The Easter egg is a central theme to a couple of the traditions that make it into this map, including the tradition of making a giant omelet on Easter Monday in Haux, Gironde of France, which feeds the 1,000 residents of the town and needs more than 15,000 eggs. Meanwhile, in Germany, trees are decorated with painted eggs and ornaments - a very different kind of decoration to that of Papua New Guinea, where cigarettes and tobacco packets are hidden in trees around the church and given out to the congregation after service.

Other traditions in Europe include huge bonfires in Germany, men and boys playfully whipping girls and women with willow branches in Slovakia and children doing a kind of trick-or-treating in Sweden, where they go from door-to-door and exchange drawings or paintings for sweet treats. In Greece, clay pot hurling has become a popular custom where residents throw clay pots, known as “Botides,” off balconies when the church bells ring to mark the end of mass on Easter Sunday to represent the casting away of evil spirits, while on the Greek island of Chios, two churches that sit atop two separate hills fire homemade rockets at one another and win points for hitting the bell towers.

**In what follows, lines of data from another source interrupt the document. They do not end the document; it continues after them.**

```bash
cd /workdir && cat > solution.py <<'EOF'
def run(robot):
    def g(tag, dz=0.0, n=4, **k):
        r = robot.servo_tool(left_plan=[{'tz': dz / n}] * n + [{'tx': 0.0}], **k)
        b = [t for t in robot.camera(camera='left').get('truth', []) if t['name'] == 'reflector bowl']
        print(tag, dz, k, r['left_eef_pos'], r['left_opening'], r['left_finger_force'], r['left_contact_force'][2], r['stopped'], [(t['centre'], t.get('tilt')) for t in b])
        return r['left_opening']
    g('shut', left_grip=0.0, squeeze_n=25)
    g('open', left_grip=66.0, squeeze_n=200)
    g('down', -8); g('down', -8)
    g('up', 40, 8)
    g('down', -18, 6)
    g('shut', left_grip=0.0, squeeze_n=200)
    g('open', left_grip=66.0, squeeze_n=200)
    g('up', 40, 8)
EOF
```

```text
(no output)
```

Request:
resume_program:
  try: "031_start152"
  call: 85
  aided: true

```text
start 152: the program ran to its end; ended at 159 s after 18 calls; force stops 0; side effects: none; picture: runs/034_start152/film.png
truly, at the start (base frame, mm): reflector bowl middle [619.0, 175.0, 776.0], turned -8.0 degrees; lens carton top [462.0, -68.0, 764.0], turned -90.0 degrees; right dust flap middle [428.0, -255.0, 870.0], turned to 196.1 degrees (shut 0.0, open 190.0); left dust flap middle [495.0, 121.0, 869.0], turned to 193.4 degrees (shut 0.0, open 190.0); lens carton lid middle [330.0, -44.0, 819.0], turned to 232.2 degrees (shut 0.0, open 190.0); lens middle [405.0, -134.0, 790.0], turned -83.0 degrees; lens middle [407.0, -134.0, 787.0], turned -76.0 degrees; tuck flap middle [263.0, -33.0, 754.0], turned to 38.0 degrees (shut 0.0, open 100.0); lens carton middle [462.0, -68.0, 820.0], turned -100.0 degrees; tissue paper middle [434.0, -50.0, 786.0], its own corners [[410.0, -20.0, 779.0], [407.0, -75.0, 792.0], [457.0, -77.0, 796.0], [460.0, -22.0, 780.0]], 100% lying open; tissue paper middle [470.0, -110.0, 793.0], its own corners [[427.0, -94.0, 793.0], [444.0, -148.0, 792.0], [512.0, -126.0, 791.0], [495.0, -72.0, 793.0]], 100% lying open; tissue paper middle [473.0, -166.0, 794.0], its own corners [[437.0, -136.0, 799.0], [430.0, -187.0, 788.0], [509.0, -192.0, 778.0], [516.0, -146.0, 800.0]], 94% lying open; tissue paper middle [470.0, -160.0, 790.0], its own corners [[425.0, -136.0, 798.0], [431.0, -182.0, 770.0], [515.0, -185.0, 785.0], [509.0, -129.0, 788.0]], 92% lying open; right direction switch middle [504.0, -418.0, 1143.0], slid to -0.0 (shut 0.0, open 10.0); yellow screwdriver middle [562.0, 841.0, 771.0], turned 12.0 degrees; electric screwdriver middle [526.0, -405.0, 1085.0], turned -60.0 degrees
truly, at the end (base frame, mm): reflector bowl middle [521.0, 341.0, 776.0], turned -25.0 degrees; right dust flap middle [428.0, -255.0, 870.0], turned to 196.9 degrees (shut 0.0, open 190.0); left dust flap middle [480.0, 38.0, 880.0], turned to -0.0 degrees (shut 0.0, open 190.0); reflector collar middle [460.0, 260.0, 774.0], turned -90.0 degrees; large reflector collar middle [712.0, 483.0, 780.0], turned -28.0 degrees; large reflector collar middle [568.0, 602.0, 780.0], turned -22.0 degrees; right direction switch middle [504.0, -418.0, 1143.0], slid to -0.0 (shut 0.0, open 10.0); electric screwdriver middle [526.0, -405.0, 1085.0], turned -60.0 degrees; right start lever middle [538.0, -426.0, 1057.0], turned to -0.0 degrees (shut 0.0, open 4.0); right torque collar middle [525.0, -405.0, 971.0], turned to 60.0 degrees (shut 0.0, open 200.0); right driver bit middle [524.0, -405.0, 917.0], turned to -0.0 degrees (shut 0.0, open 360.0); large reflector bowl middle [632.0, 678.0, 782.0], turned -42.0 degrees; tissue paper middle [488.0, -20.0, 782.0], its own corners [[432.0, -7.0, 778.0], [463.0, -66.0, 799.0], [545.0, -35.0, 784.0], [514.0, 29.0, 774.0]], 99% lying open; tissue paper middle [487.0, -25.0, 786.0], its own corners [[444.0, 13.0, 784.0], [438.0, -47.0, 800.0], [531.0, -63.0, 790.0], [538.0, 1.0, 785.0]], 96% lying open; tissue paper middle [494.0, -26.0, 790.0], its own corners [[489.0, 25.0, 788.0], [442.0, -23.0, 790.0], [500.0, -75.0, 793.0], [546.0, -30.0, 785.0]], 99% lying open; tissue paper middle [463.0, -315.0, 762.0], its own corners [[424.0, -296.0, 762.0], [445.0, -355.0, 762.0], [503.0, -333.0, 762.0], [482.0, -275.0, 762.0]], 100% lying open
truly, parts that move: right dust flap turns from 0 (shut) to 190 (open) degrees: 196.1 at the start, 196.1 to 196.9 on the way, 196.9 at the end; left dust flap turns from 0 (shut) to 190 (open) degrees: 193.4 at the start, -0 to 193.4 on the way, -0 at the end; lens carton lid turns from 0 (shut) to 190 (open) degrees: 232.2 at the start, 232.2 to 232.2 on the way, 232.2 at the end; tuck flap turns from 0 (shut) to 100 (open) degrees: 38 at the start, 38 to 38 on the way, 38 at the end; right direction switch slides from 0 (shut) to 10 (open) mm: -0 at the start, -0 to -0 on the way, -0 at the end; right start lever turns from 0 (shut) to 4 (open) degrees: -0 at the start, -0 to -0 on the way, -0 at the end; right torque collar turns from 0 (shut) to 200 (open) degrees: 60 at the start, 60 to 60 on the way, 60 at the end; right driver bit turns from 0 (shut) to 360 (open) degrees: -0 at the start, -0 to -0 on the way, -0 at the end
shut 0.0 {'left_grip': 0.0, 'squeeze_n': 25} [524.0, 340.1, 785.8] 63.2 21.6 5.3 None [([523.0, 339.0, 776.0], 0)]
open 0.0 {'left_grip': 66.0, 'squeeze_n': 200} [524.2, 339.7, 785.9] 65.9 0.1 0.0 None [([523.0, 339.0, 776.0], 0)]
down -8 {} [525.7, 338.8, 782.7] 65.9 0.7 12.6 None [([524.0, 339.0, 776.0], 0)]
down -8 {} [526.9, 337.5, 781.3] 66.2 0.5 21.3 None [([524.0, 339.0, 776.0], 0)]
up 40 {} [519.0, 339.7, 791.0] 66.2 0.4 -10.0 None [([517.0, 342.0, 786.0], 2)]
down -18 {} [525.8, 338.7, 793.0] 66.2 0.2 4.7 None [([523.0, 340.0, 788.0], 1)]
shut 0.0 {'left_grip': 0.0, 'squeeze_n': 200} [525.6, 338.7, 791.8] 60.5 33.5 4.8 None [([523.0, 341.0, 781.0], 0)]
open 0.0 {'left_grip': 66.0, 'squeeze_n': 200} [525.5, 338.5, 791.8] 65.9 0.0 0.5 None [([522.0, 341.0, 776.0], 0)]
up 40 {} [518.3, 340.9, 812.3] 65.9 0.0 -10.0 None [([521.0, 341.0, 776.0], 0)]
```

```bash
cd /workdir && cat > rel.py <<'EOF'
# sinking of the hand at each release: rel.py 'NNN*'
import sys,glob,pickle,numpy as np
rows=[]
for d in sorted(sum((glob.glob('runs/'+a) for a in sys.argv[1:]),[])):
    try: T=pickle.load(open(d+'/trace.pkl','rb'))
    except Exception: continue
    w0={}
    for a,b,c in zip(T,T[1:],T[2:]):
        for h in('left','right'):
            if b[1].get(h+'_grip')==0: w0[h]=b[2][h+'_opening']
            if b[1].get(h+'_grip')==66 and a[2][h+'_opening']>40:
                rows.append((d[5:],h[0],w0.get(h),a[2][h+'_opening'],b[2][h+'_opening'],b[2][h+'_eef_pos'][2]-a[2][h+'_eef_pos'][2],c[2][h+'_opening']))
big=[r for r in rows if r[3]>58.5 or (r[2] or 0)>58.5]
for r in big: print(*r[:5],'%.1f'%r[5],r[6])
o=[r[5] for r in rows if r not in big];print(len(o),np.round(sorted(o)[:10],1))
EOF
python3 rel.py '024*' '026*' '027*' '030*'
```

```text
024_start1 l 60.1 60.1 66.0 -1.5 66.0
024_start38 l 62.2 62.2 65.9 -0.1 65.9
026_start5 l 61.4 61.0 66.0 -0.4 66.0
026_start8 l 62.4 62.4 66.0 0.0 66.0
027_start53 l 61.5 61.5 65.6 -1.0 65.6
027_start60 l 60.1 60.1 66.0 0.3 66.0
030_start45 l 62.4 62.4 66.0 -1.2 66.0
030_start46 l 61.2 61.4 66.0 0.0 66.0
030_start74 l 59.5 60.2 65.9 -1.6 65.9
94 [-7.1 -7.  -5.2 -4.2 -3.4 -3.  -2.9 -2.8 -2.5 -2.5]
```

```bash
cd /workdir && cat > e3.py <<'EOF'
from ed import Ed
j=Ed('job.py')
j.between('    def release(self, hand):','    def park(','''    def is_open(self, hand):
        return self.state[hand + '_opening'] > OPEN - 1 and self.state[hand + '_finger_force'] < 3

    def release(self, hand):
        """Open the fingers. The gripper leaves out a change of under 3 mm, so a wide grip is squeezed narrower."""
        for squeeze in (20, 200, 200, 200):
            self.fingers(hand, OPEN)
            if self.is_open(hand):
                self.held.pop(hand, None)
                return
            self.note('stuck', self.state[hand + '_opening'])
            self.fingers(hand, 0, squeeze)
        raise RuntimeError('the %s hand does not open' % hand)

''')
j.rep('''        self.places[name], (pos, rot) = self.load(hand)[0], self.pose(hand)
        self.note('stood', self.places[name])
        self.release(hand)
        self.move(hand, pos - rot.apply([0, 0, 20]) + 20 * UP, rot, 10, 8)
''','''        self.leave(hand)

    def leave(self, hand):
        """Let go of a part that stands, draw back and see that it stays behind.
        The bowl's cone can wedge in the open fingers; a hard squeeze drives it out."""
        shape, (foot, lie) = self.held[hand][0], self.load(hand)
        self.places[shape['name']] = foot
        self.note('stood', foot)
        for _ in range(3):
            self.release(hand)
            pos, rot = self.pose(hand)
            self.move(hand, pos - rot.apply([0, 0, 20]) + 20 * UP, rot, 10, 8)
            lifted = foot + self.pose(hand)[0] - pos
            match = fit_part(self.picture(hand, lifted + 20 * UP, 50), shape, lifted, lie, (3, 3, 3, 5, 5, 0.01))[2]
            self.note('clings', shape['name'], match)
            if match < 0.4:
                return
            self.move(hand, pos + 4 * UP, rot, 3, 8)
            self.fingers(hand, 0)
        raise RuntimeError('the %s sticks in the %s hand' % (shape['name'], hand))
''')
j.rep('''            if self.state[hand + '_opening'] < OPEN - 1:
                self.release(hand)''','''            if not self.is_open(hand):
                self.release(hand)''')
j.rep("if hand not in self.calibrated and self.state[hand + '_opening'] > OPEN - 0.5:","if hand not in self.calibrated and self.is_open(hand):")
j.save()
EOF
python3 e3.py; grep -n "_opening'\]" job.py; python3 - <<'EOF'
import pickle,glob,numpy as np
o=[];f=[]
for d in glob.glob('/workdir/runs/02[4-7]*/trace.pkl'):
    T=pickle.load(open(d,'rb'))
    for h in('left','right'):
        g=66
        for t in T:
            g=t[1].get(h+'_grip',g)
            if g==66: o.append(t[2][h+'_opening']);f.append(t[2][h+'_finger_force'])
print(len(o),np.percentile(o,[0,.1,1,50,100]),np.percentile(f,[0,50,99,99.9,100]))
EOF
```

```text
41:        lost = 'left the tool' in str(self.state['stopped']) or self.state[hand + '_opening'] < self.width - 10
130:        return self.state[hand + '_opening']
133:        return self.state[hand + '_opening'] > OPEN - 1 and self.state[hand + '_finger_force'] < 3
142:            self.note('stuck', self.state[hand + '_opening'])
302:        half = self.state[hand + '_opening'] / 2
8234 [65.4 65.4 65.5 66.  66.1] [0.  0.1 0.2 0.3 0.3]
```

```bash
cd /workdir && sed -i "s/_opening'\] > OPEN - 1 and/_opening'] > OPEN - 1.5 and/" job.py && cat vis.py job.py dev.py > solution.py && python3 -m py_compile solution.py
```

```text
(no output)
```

In Guatemala, residents of Antigua create intricate carpets to line the streets, called alfombras, made out of sawdust, pine needles and flowers, showing images of flowers, religious symbols and birds. These routes are later marched along by processions of worshippers carrying religious statues and icons.

Easter is a Christian festival that marks the Resurrection of Jesus Christ on the third day after his Crucifixion.